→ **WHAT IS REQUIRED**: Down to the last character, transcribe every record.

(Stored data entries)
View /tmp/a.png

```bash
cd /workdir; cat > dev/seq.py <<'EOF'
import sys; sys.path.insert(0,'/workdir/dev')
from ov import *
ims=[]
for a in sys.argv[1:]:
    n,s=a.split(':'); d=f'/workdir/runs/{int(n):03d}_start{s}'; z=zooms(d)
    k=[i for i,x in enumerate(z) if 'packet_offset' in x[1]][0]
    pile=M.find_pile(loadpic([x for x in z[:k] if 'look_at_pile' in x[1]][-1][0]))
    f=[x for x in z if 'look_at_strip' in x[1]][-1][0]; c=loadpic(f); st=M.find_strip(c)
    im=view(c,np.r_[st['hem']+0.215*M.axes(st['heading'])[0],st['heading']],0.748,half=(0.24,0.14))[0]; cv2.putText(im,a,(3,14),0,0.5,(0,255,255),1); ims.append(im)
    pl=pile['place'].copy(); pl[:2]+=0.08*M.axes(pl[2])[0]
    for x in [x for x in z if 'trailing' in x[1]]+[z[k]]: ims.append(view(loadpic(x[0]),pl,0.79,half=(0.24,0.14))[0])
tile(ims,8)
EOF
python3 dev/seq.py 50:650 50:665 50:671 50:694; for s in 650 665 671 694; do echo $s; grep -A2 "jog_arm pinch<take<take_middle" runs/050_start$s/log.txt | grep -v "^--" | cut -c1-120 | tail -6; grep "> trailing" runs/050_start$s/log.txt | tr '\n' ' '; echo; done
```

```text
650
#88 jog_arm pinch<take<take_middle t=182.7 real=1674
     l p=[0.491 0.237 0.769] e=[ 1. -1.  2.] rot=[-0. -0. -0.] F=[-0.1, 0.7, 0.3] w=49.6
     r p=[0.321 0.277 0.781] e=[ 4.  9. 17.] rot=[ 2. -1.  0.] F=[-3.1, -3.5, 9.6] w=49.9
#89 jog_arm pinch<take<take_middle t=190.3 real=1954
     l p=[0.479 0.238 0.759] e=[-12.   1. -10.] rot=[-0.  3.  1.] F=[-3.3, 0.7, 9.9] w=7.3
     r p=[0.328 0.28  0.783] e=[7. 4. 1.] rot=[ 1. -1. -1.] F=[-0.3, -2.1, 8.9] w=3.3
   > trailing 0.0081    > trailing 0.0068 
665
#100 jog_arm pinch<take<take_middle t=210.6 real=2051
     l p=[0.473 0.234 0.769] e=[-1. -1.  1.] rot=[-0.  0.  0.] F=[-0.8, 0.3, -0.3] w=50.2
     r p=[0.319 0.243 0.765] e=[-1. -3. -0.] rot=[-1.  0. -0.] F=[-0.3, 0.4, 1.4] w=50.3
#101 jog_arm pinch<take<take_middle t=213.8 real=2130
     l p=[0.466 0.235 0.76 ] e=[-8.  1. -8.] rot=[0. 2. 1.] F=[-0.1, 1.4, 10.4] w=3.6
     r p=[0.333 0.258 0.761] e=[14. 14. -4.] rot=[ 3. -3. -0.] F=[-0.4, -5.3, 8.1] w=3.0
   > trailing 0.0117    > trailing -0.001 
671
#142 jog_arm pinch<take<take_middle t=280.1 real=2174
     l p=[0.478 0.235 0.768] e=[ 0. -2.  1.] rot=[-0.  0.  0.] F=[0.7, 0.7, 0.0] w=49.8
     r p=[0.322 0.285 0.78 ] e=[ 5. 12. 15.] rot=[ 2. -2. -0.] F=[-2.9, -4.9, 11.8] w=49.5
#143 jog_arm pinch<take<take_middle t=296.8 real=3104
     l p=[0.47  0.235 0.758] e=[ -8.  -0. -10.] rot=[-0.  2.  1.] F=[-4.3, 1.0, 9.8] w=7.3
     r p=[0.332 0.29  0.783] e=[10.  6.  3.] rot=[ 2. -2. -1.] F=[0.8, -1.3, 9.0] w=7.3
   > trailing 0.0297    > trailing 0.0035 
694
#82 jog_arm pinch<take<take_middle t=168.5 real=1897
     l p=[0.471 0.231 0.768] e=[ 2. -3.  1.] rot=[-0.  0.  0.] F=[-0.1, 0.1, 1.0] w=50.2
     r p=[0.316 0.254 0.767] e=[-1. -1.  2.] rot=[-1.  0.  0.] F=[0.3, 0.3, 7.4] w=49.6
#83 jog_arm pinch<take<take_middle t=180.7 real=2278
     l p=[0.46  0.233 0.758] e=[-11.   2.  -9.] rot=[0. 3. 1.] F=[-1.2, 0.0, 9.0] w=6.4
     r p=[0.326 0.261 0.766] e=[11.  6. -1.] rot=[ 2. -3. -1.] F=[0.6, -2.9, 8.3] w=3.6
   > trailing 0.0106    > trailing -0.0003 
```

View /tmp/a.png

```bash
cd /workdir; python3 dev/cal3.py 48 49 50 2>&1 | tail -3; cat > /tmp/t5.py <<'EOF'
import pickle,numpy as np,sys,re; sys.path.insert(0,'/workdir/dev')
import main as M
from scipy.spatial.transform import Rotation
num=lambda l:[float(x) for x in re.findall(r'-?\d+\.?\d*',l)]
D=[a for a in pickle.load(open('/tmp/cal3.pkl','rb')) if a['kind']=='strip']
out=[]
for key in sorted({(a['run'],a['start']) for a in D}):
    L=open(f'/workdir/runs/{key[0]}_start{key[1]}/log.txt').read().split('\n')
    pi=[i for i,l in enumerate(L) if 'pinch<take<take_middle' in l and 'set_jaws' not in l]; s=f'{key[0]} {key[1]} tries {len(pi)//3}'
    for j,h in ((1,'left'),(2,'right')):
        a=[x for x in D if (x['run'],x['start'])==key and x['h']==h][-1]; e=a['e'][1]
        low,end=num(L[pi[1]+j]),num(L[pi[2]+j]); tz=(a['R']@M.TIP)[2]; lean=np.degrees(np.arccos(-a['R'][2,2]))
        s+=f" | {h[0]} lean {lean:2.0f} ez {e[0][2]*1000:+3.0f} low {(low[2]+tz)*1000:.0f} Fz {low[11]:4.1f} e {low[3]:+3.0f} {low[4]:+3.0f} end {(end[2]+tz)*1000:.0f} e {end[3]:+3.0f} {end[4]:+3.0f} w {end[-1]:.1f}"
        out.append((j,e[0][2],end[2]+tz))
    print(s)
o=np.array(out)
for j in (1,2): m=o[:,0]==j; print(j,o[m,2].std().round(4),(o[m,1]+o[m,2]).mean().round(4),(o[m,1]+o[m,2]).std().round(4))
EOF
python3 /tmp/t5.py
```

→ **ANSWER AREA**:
View /tmp/a.png

```bash
cd /workdir; cat > dev/seq.py <<'EOF'
import sys; sys.path.insert(0,'/workdir/dev')
from ov import *
ims=[]
for a in sys.argv[1:]:
    n,s=a.split(':'); d=f'/workdir/runs/{int(n):03d}_start{s}'; z=zooms(d)
    k=[i for i,x in enumerate(z) if 'packet_offset' in x[1]][0]
    pile=M.find_pile(loadpic([x for x in z[:k] if 'look_at_pile' in x[1]][-1][0]))
    f=[x for x in z if 'look_at_strip' in x[1]][-1][0]; c=loadpic(f); st=M.find_strip(c)
    im=view(c,np.r_[st['hem']+0.215*M.axes(st['heading'])[0],st['heading']],0.748,half=(0.24,0.14))[0]; cv2.putText(im,a,(3,14),0,0.5,(0,255,255),1); ims.append(im)
    pl=pile['place'].copy(); pl[:2]+=0.08*M.axes(pl[2])[0]
    for x in [x for x in z if 'trailing' in x[1]]+[z[k]]: ims.append(view(loadpic(x[0]),pl,0.79,half=(0.24,0.14))[0])
tile(ims,8)
EOF
python3 dev/seq.py 50:650 50:665 50:671 50:694; for s in 650 665 671 694; do echo $s; grep -A2 "jog_arm pinch<take<take_middle" runs/050_start$s/log.txt | grep -v "^--" | cut -c1-120 | tail -6; grep "> trailing" runs/050_start$s/log.txt | tr '\n' ' '; echo; done
```

```text
650
#88 jog_arm pinch<take<take_middle t=182.7 real=1674
     l p=[0.491 0.237 0.769] e=[ 1. -1.  2.] rot=[-0. -0. -0.] F=[-0.1, 0.7, 0.3] w=49.6
     r p=[0.321 0.277 0.781] e=[ 4.  9. 17.] rot=[ 2. -1.  0.] F=[-3.1, -3.5, 9.6] w=49.9
#89 jog_arm pinch<take<take_middle t=190.3 real=1954
     l p=[0.479 0.238 0.759] e=[-12.   1. -10.] rot=[-0.  3.  1.] F=[-3.3, 0.7, 9.9] w=7.3
     r p=[0.328 0.28  0.783] e=[7. 4. 1.] rot=[ 1. -1. -1.] F=[-0.3, -2.1, 8.9] w=3.3
   > trailing 0.0081    > trailing 0.0068 
665
#100 jog_arm pinch<take<take_middle t=210.6 real=2051
     l p=[0.473 0.234 0.769] e=[-1. -1.  1.] rot=[-0.  0.  0.] F=[-0.8, 0.3, -0.3] w=50.2
     r p=[0.319 0.243 0.765] e=[-1. -3. -0.] rot=[-1.  0. -0.] F=[-0.3, 0.4, 1.4] w=50.3
#101 jog_arm pinch<take<take_middle t=213.8 real=2130
     l p=[0.466 0.235 0.76 ] e=[-8.  1. -8.] rot=[0. 2. 1.] F=[-0.1, 1.4, 10.4] w=3.6
     r p=[0.333 0.258 0.761] e=[14. 14. -4.] rot=[ 3. -3. -0.] F=[-0.4, -5.3, 8.1] w=3.0
   > trailing 0.0117    > trailing -0.001 
671
#142 jog_arm pinch<take<take_middle t=280.1 real=2174
     l p=[0.478 0.235 0.768] e=[ 0. -2.  1.] rot=[-0.  0.  0.] F=[0.7, 0.7, 0.0] w=49.8
     r p=[0.322 0.285 0.78 ] e=[ 5. 12. 15.] rot=[ 2. -2. -0.] F=[-2.9, -4.9, 11.8] w=49.5
#143 jog_arm pinch<take<take_middle t=296.8 real=3104
     l p=[0.47  0.235 0.758] e=[ -8.  -0. -10.] rot=[-0.  2.  1.] F=[-4.3, 1.0, 9.8] w=7.3
     r p=[0.332 0.29  0.783] e=[10.  6.  3.] rot=[ 2. -2. -1.] F=[0.8, -1.3, 9.0] w=7.3
   > trailing 0.0297    > trailing 0.0035 
694
#82 jog_arm pinch<take<take_middle t=168.5 real=1897
     l p=[0.471 0.231 0.768] e=[ 2. -3.  1.] rot=[-0.  0.  0.] F=[-0.1, 0.1, 1.0] w=50.2
     r p=[0.316 0.254 0.767] e=[-1. -1.  2.] rot=[-1.  0.  0.] F=[0.3, 0.3, 7.4] w=49.6
#83 jog_arm pinch<take<take_middle t=180.7 real=2278
     l p=[0.46  0.233 0.758] e=[-11.   2.  -9.] rot=[0. 3. 1.] F=[-1.2, 0.0, 9.0] w=6.4
     r p=[0.326 0.261 0.766] e=[11.  6. -1.] rot=[ 2. -3. -1.] F=[0.6, -2.9, 8.3] w=3.6
   > trailing 0.0106    > trailing -0.0003 
```

View /tmp/a.png

```bash
cd /workdir; python3 dev/cal3.py 48 49 50 2>&1 | tail -3; cat > /tmp/t5.py <<'EOF'
import pickle,numpy as np,sys,re; sys.path.insert(0,'/workdir/dev')
import main as M
from scipy.spatial.transform import Rotation
num=lambda l:[float(x) for x in re.findall(r'-?\d+\.?\d*',l)]
D=[a for a in pickle.load(open('/tmp/cal3.pkl','rb')) if a['kind']=='strip']
out=[]
for key in sorted({(a['run'],a['start']) for a in D}):
    L=open(f'/workdir/runs/{key[0]}_start{key[1]}/log.txt').read().split('\n')
    pi=[i for i,l in enumerate(L) if 'pinch<take<take_middle' in l and 'set_jaws' not in l]; s=f'{key[0]} {key[1]} tries {len(pi)//3}'
    for j,h in ((1,'left'),(2,'right')):
        a=[x for x in D if (x['run'],x['start'])==key and x['h']==h][-1]; e=a['e'][1]
        low,end=num(L[pi[1]+j]),num(L[pi[2]+j]); tz=(a['R']@M.TIP)[2]; lean=np.degrees(np.arccos(-a['R'][2,2]))
        s+=f" | {h[0]} lean {lean:2.0f} ez {e[0][2]*1000:+3.0f} low {(low[2]+tz)*1000:.0f} Fz {low[11]:4.1f} e {low[3]:+3.0f} {low[4]:+3.0f} end {(end[2]+tz)*1000:.0f} e {end[3]:+3.0f} {end[4]:+3.0f} w {end[-1]:.1f}"
        out.append((j,e[0][2],end[2]+tz))
    print(s)
o=np.array(out)
for j in (1,2): m=o[:,0]==j; print(j,o[m,2].std().round(4),(o[m,1]+o[m,2]).mean().round(4),(o[m,1]+o[m,2]).std().round(4))
EOF
python3 /tmp/t5.py
```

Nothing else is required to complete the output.